Analysing Coastal Evolution with EO Data: a Multi-Sensor Approach
Palazzo, Francesco1; Latini, Daniele2; del Frate, Fabio2; Baiocchi, Valerio3; Lelo, Keti4; Minchella, Andrea5; Remondiere, Sylvie1
1SERCO, ITALY; 2Universitá Tor Vergata, ITALY; 3Universitá La Sapienza, ITALY; 4Universitá Roma Tre, ITALY; 5RSAC Ltd, UNITED KINGDOM

Coastal monitoring has been traditionally carried out with ground or aerial surveys, eventually integrated by video-systems. Satellite data were not commonly used in local studies, due to ground resolution (in the case of SAR data), observation limitations (eg cloud cover in the case of optical data), and in overall due to cost issues. A new generation of satellite systems, featuring an increased frequency of observations as well as better ground resolution may now offer new possibilities for the replacement/integration of traditional techniques.

Almost 40 satellite products acquired from 1992 to 2011 and including also ERS, ENVISAT and ALOS data have been used to study some 130 Km of the Italian coast of the Abruzzi region along the Adriatic sea. This area, located in central Italy, is representative of extremely different coastal environments: from wide, sandy shores, to high, jagged cliffs and narrow creeks, to pebble beaches. Particular attention was paid to the comparison of coastlines extracted from optical ESA TPM observations (IKONOS, KOMPSAT-2, FORMOSAT-2) with coastlines extracted from SAR COSMO-SkyMed data.

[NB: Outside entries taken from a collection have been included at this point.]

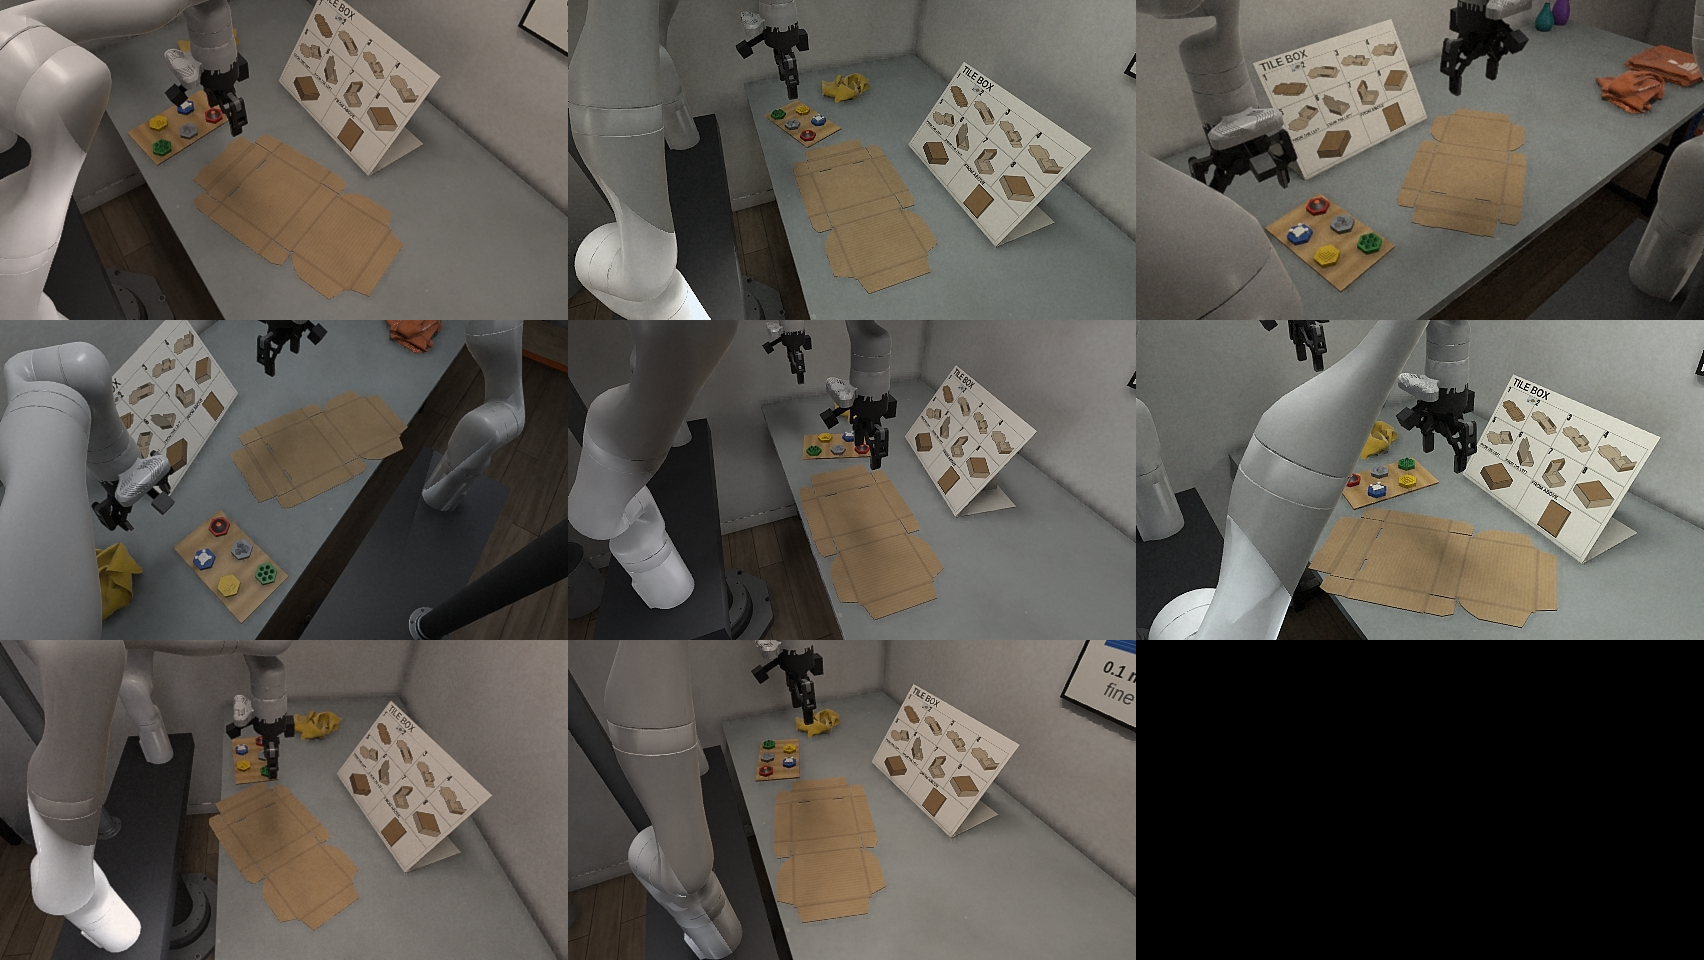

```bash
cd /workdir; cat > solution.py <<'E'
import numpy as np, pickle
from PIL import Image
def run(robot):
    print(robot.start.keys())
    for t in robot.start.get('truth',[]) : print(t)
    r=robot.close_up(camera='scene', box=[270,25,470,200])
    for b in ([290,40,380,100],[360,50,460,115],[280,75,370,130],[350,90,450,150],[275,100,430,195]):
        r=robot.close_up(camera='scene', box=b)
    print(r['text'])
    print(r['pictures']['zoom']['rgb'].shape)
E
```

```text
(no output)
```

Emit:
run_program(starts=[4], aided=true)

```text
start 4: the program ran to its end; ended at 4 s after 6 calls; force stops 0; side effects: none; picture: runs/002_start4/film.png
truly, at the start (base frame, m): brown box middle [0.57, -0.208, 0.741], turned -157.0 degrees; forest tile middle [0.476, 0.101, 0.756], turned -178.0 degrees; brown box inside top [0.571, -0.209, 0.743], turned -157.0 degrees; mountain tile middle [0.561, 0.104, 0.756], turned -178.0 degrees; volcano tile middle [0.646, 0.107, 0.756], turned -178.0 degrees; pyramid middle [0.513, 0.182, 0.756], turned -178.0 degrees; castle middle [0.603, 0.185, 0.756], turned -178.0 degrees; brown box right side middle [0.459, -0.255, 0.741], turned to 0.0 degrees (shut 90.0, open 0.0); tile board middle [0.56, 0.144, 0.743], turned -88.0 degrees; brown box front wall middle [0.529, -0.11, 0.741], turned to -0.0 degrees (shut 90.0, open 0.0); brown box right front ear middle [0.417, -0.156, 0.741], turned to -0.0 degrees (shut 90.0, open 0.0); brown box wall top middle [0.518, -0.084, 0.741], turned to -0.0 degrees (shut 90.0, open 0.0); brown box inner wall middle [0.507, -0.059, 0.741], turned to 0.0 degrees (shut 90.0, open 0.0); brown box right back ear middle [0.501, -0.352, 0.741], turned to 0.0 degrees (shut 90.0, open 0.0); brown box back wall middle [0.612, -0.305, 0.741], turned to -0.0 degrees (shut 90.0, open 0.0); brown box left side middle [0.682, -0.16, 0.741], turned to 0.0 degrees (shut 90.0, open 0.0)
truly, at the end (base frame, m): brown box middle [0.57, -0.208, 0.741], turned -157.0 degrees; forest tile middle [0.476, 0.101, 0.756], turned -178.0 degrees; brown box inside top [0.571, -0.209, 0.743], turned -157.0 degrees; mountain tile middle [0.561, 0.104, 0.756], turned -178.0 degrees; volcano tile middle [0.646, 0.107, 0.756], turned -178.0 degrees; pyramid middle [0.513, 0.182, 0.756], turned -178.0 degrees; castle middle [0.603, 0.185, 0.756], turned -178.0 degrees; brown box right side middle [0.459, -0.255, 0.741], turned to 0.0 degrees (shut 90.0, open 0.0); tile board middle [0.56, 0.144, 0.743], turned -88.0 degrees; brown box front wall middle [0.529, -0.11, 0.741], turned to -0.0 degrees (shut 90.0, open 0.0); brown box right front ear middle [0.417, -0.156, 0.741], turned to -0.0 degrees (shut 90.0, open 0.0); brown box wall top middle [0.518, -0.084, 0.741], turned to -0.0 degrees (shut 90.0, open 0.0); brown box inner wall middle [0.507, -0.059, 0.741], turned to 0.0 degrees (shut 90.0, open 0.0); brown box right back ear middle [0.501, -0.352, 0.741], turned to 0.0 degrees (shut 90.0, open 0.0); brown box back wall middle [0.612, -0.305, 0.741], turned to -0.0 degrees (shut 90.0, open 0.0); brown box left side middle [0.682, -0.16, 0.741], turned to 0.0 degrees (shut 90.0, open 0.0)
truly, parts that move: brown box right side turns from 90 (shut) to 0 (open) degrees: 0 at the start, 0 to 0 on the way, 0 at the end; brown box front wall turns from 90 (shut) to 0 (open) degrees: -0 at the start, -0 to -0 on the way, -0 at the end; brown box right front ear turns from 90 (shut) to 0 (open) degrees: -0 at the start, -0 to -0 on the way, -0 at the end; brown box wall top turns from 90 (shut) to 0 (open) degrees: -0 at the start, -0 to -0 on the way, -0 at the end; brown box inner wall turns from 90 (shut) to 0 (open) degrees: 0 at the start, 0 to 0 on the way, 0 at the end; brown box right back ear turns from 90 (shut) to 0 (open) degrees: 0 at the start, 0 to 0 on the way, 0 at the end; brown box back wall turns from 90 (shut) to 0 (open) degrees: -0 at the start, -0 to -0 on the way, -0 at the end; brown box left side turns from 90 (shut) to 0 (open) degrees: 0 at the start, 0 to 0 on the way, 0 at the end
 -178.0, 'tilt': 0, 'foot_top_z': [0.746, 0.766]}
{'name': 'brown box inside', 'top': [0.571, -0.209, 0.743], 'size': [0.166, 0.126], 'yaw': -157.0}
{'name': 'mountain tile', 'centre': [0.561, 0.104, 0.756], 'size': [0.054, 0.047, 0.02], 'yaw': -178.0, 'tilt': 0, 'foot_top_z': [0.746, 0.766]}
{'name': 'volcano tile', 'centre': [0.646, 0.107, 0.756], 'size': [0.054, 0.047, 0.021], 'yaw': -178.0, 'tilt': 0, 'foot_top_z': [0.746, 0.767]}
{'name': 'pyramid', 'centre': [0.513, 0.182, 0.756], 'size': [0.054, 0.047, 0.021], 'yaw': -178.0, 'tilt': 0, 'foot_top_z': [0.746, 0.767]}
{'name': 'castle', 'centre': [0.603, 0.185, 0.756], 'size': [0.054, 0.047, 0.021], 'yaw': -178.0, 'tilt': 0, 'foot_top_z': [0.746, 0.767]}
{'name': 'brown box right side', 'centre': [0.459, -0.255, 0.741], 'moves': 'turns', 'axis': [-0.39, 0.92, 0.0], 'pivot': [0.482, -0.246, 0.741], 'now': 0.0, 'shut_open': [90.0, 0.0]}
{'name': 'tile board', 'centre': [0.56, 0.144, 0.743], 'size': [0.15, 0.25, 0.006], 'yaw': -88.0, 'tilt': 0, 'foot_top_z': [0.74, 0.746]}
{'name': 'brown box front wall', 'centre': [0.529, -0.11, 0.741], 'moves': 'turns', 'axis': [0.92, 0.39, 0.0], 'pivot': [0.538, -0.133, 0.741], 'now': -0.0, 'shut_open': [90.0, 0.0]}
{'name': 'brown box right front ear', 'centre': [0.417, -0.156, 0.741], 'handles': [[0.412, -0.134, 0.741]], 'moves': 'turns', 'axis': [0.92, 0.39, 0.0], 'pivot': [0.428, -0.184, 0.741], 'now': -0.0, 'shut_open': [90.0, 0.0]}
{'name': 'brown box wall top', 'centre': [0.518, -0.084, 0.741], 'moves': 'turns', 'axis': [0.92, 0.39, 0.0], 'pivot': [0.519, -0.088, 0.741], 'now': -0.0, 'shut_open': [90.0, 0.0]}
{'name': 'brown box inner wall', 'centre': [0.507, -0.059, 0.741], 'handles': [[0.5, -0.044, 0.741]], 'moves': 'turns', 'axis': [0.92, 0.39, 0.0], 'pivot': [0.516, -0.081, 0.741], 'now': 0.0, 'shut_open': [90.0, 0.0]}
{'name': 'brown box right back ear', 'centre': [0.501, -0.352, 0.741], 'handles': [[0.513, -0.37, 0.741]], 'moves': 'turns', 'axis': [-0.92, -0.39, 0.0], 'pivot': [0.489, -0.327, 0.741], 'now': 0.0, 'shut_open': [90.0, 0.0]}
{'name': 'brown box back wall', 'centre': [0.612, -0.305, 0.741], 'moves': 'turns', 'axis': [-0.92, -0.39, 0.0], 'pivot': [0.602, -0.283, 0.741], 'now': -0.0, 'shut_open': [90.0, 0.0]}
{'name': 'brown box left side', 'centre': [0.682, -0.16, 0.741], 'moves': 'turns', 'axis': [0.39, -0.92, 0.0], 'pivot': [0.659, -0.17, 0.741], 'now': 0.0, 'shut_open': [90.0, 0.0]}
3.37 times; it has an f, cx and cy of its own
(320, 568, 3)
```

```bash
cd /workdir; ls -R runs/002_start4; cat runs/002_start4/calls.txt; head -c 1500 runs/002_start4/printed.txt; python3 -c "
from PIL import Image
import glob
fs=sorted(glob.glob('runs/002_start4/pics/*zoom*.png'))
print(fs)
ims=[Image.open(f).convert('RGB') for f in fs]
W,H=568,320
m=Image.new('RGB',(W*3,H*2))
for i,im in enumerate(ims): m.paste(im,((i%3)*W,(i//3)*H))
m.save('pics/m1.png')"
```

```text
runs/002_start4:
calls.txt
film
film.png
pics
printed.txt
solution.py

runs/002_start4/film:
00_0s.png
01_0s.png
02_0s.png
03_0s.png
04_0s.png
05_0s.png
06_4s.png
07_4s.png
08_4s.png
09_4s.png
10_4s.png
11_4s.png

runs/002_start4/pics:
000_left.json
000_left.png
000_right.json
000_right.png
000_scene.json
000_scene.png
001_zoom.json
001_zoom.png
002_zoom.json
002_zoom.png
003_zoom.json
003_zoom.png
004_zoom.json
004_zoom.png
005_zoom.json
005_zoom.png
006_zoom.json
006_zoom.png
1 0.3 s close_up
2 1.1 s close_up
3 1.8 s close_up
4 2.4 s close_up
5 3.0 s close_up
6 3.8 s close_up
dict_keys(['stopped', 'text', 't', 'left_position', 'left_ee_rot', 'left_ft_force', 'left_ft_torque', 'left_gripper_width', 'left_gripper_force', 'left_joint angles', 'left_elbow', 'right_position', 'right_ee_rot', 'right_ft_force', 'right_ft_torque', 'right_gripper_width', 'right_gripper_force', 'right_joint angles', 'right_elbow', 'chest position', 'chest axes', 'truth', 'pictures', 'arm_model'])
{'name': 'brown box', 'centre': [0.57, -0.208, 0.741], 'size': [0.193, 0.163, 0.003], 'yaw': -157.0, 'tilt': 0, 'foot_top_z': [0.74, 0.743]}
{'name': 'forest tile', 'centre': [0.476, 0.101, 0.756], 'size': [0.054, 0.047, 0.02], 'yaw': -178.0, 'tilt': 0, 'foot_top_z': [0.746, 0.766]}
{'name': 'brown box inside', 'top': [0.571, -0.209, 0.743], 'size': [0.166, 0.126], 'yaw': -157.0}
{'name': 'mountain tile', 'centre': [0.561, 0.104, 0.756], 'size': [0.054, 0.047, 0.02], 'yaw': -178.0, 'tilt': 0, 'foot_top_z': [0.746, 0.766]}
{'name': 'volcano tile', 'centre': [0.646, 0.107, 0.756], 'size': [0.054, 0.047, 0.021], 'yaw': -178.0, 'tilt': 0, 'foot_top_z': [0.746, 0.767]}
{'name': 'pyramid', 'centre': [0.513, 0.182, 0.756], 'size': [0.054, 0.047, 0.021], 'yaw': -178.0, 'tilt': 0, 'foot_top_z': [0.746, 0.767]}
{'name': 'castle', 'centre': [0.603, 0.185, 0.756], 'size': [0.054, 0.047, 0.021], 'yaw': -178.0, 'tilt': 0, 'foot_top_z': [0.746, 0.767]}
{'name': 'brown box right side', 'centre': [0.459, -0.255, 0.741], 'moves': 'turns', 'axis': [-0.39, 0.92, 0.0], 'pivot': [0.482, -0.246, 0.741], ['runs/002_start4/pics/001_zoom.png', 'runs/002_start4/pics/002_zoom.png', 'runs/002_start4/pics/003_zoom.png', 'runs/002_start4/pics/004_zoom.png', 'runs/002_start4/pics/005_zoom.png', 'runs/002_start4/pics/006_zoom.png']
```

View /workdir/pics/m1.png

Automatic extraction of shorelines was carried out by means of object-oriented techniques applied to the optical data, whereas for radar data a "standard" methodology widely applied for C-band data was compared with an innovative approach based on Pulse Coupled Neural Networks (PCNN). Validation of the coastline automatically extracted from such PCNN technique with a coastline acquired in situ at the same time of the satellite overpass proved the effectiveness of the technique.

Issues such as geolocation accuracy of the outcome products, meteomarine conditions at the time of the acquisition, quality of the DEM used for orthorectification of the data, have been considered.



Figure 1: The image provides an overview of the importance of the DEM quality in case of medium to steep coast. Both DEM tested in this example (left bottom: SRTM DEM, right bottom: DEM derived from scale 1:5000 cartography) create artifacts on the resulting orthorectified image (top).